One of the remarkable aspects of smoking a beef oyster blade is its low-maintenance nature. Once you've mastered the essential smoking principles, such as maintaining the right temperature, you're on your way to a mouthwatering meal that will impress your family and friends.
In terms of temperature, aim to preheat your trusty smoker to a steady 138°C. If time allows, consider seasoning the beef oyster blade in advance, ideally up to 24 hours before you fire the smoker.
As your culinary masterpiece takes shape, check the meat after the first 3 hours of smoking, and then periodically every hour afterwards. Keep a close eye on your thermometer until it registers an internal temperature of approximately 96°C, indicating that your beef oyster blade is perfectly cooked. Once achieved, let the meat rest for at least half an hour before you pull it apart and present a delicious, smoky feast to your eager diners.
Follow this recipe for Smoked Pulled Beef Oyster Blade.
For all the brisket enthusiasts out there who crave that smoky flavour but can't bear the thought of a full-day smoking session, look no further than the chuck roast. Packed with abundant fat marbling, this cut is tailor-made for the smoker. As it slowly smokes, the fat and connective tissues work their magic, infusing the meat with an unforgettable flavour and rendering it wonderfully tender and juicy.
Set aside about five to six hours to embark on your chuck roast smoking journey. The goal is to have the meat reach an internal temperature of 96°C, ensuring a delectable outcome.
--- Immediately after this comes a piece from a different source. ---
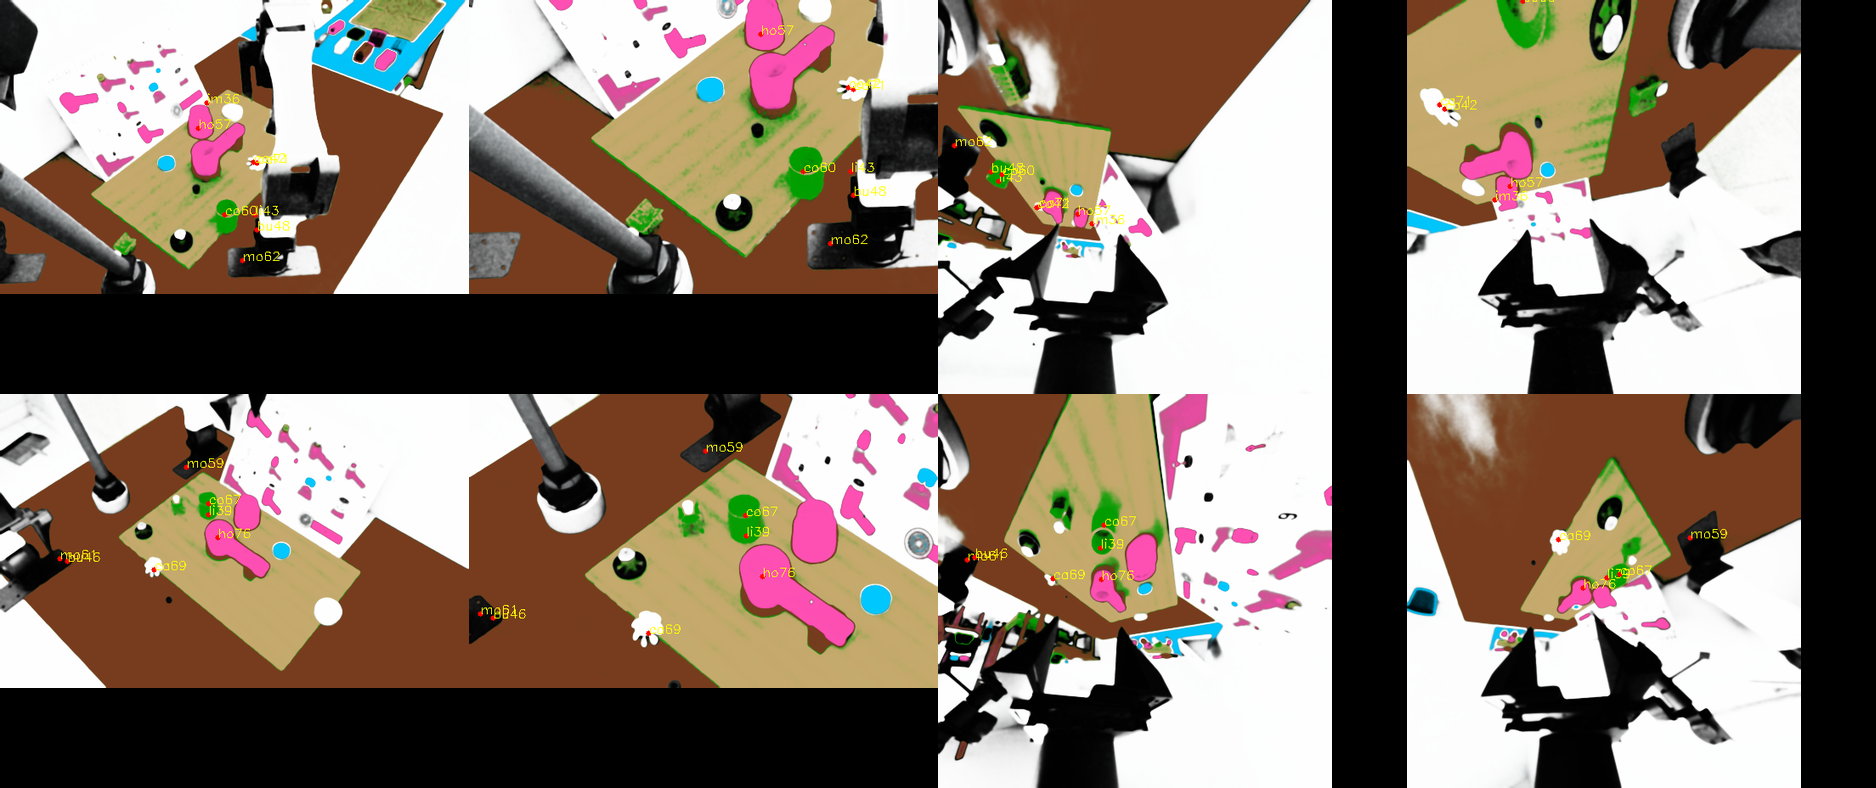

For the finest results, consider employing hickory or pecan wood, which will further enhance the flavour profile of your smoked chuck roast.
Follow this recipe for Smoked Chuck Roast.
Now that you've got the know-how to master the art of smoking these delectable meats, the next step is securing a top-of-the-line smoker. Here at Hot Things, we are your ultimate destination for a diverse selection of smokers designed to cater to home cooks and professional chefs' needs.
In conclusion, exploring the world of best smoked meats is a culinary journey filled with rich flavours and endless possibilities. There's a cut for every taste and occasion, from beef brisket to lamb shoulder, pork ribs to turkey breast, and even the delightful pulled beef oyster blade and chuck roast.
With the knowledge of how to smoke various meat cuts and the selection of the best woods for smoking, you're now equipped to embark on your smoking adventures. From savouring the melt-in-your-mouth tenderness of smoked beef brisket to the finger-licking goodness of smoked pork ribs, a world of flavours is waiting to be explored in your smoker. So, fire up the smoker, gather your ingredients, and let the smoking journey begin!